On 15 September 2025, Israeli prime minister Benjamin Netanyahu addressed a conference of the Accountant General in Jerusalem. His speech at the conference, referred to in Israeli media as the Sparta Speech (נאום ספרטה), described what he deemed Israel's growing diplomatic and economic isolation during the Gaza war, and called for the country to adopt a "Super-Sparta" approach to confront the resulting security and economic challenges. The speech sparked widespread debate and controversy in Israel.
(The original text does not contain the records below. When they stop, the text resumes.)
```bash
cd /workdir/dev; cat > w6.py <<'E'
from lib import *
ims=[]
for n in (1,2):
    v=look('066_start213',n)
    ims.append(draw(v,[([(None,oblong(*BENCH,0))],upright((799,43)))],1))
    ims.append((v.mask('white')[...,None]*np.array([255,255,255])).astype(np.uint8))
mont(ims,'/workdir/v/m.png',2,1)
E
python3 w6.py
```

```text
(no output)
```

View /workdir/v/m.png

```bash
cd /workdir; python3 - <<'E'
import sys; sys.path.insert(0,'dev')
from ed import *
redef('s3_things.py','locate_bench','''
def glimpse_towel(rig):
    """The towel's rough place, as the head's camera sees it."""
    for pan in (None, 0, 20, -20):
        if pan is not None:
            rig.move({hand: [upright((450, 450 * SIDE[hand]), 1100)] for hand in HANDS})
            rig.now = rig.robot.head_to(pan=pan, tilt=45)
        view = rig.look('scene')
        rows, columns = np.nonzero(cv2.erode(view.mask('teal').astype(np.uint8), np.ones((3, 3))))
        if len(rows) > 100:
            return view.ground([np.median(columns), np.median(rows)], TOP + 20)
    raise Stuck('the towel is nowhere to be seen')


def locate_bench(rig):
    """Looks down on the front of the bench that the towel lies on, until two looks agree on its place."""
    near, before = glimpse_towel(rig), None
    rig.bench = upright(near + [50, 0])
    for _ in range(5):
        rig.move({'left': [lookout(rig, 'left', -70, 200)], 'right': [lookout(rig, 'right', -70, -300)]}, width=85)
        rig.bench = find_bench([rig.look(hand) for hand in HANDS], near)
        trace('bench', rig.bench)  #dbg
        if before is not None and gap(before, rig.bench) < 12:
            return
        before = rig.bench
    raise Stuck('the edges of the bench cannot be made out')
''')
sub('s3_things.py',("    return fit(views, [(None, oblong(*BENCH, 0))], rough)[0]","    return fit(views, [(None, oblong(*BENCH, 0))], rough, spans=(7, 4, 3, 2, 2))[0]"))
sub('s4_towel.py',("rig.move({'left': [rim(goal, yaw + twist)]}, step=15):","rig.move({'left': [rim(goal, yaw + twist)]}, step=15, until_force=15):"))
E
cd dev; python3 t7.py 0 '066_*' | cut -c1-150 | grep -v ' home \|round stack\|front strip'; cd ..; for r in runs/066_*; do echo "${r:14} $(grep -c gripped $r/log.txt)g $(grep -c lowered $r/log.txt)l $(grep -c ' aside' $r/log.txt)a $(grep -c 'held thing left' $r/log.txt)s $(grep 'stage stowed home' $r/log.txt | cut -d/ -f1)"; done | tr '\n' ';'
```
==Background and content==
Netanyahu outlined several factors which he claimed were contributing to Israel's escalating diplomatic isolation. Among his claims are the alleged political influence of Muslim immigrant communities in Europe, which he said pressured their governments to adopt critical stances toward Israel related to the Gaza war. Netanyahu also emphasized the role of digital technologies, including artificial intelligence, being exploited by states such as Qatar and China to conduct influence operations on social media, which he described as creating a "media siege" on Israel. He warned of potential trade restrictions as a consequence of diplomatic pressures, which could limit Israel's access to weapon components. He stressed the importance of expanding domestic arms production to maintain national security. Concluding his address, Netanyahu urged the development of a "Super-Sparta economy", which he defined as an economic model characterized by increased autarky. Although he identified himself as a supporter of free market principles, Netanyahu argued that the current geopolitical circumstances necessitated greater economic independence.

==Reactions==
The speech prompted a range of responses within Israel. Following Netanyahu's remarks, the Tel Aviv Stock Exchange experienced declines. Political criticism was voiced by several prominent figures:
- Opposition leader Yair Lapid described the concept of an autarkic economy as unrealistic, arguing that Israel's isolation was the result of government policy failures rather than inevitability.
- Ram Ben Barak compared Netanyahu's proposal to the economic model of North Korea.
- Meirav Ben Ari criticized the government for endangering the country's future.
- Yair Golan, chairman of the Labor Party, suggested that the policies served the Prime Minister's personal political interests.
- Gadi Eisenkot of the National Unity Party warned of long-term damage from isolation and urged Netanyahu to resign if unable to resolve the crisis.
- Journalist Ben Caspit described the speech as an "alibi" for Netanyahu, whom Caspit accused of seeking the destruction of Israel as an act of revenge for his trial. Caspit compared it to the character Michael Kohlhaas, who destroyed Saxony in retaliation for the confiscation of his horses by a Saxon noble.

Beyond politics, senior executives from Israel's high-tech industry cautioned that the sector depended heavily on global markets and investor confidence. They warned that reduced international integration could undermine Israel's economic resilience and security advantages.

A day after the speech, Netanyahu convened a press conference, claiming that his remarks in the speech had been taken out of context, and that the Israeli economy is "very strong, amazes the entire world, and contrary to all forecasts, the shekel is stronger than it was before the war".